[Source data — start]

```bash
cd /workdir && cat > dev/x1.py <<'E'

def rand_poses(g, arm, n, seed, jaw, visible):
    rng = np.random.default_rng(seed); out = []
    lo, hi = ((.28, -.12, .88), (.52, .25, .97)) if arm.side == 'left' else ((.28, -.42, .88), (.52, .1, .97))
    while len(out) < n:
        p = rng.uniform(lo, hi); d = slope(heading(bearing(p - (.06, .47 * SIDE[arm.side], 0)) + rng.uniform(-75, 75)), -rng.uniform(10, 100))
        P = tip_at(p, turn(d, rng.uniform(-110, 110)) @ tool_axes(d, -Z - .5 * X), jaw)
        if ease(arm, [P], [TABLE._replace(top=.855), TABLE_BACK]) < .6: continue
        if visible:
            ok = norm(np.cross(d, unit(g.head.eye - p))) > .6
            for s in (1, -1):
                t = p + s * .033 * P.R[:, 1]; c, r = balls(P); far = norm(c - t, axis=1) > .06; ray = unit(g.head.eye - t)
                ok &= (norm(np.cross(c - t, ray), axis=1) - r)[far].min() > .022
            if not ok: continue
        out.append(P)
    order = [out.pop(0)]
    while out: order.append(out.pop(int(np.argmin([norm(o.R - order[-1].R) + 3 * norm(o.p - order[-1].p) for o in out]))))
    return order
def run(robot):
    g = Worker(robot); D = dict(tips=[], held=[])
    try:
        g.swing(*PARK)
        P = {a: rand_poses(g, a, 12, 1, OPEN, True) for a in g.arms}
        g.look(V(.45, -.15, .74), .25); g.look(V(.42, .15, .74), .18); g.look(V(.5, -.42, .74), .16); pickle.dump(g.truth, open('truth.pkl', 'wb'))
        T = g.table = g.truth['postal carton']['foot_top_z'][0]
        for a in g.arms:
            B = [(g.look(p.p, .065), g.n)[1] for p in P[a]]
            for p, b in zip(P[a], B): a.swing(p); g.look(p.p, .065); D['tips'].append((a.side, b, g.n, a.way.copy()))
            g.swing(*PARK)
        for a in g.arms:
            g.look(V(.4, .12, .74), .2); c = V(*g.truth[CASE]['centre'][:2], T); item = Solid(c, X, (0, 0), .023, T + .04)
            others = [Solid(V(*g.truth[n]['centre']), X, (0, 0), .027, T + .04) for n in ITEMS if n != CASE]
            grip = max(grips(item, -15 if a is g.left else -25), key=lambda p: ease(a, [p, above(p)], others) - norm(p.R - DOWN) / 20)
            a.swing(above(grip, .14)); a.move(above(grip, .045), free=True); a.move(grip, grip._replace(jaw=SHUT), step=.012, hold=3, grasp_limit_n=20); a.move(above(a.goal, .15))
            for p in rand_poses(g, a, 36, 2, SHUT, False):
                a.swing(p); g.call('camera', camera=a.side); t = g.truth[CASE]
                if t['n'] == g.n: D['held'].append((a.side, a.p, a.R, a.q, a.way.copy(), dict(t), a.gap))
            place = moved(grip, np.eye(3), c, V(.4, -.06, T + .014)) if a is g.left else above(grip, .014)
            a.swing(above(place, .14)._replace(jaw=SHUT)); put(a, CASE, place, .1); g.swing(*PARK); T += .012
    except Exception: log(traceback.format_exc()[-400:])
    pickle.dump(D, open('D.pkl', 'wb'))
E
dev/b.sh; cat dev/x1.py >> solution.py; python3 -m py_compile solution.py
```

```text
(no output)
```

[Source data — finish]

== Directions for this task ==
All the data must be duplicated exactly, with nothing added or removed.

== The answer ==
```bash
cd /workdir && cat > dev/x1.py <<'E'

def rand_poses(g, arm, n, seed, jaw, visible):
    rng = np.random.default_rng(seed); out = []
    lo, hi = ((.28, -.12, .88), (.52, .25, .97)) if arm.side == 'left' else ((.28, -.42, .88), (.52, .1, .97))
    while len(out) < n:
        p = rng.uniform(lo, hi); d = slope(heading(bearing(p - (.06, .47 * SIDE[arm.side], 0)) + rng.uniform(-75, 75)), -rng.uniform(10, 100))
        P = tip_at(p, turn(d, rng.uniform(-110, 110)) @ tool_axes(d, -Z - .5 * X), jaw)
        if ease(arm, [P], [TABLE._replace(top=.855), TABLE_BACK]) < .6: continue
        if visible:
            ok = norm(np.cross(d, unit(g.head.eye - p))) > .6
            for s in (1, -1):
                t = p + s * .033 * P.R[:, 1]; c, r = balls(P); far = norm(c - t, axis=1) > .06; ray = unit(g.head.eye - t)
                ok &= (norm(np.cross(c - t, ray), axis=1) - r)[far].min() > .022
            if not ok: continue
        out.append(P)
    order = [out.pop(0)]
    while out: order.append(out.pop(int(np.argmin([norm(o.R - order[-1].R) + 3 * norm(o.p - order[-1].p) for o in out]))))
    return order
def run(robot):
    g = Worker(robot); D = dict(tips=[], held=[])
    try:
        g.swing(*PARK)
        P = {a: rand_poses(g, a, 12, 1, OPEN, True) for a in g.arms}
        g.look(V(.45, -.15, .74), .25); g.look(V(.42, .15, .74), .18); g.look(V(.5, -.42, .74), .16); pickle.dump(g.truth, open('truth.pkl', 'wb'))
        T = g.table = g.truth['postal carton']['foot_top_z'][0]
        for a in g.arms:
            B = [(g.look(p.p, .065), g.n)[1] for p in P[a]]
            for p, b in zip(P[a], B): a.swing(p); g.look(p.p, .065); D['tips'].append((a.side, b, g.n, a.way.copy()))
            g.swing(*PARK)
        for a in g.arms:
            g.look(V(.4, .12, .74), .2); c = V(*g.truth[CASE]['centre'][:2], T); item = Solid(c, X, (0, 0), .023, T + .04)
            others = [Solid(V(*g.truth[n]['centre']), X, (0, 0), .027, T + .04) for n in ITEMS if n != CASE]
            grip = max(grips(item, -15 if a is g.left else -25), key=lambda p: ease(a, [p, above(p)], others) - norm(p.R - DOWN) / 20)
            a.swing(above(grip, .14)); a.move(above(grip, .045), free=True); a.move(grip, grip._replace(jaw=SHUT), step=.012, hold=3, grasp_limit_n=20); a.move(above(a.goal, .15))
            for p in rand_poses(g, a, 36, 2, SHUT, False):
                a.swing(p); g.call('camera', camera=a.side); t = g.truth[CASE]
                if t['n'] == g.n: D['held'].append((a.side, a.p, a.R, a.q, a.way.copy(), dict(t), a.gap))
            place = moved(grip, np.eye(3), c, V(.4, -.06, T + .014)) if a is g.left else above(grip, .014)
            a.swing(above(place, .14)._replace(jaw=SHUT)); put(a, CASE, place, .1); g.swing(*PARK); T += .012
    except Exception: log(traceback.format_exc()[-400:])
    pickle.dump(D, open('D.pkl', 'wb'))
E
dev/b.sh; cat dev/x1.py >> solution.py; python3 -m py_compile solution.py
```

```text
(no output)
```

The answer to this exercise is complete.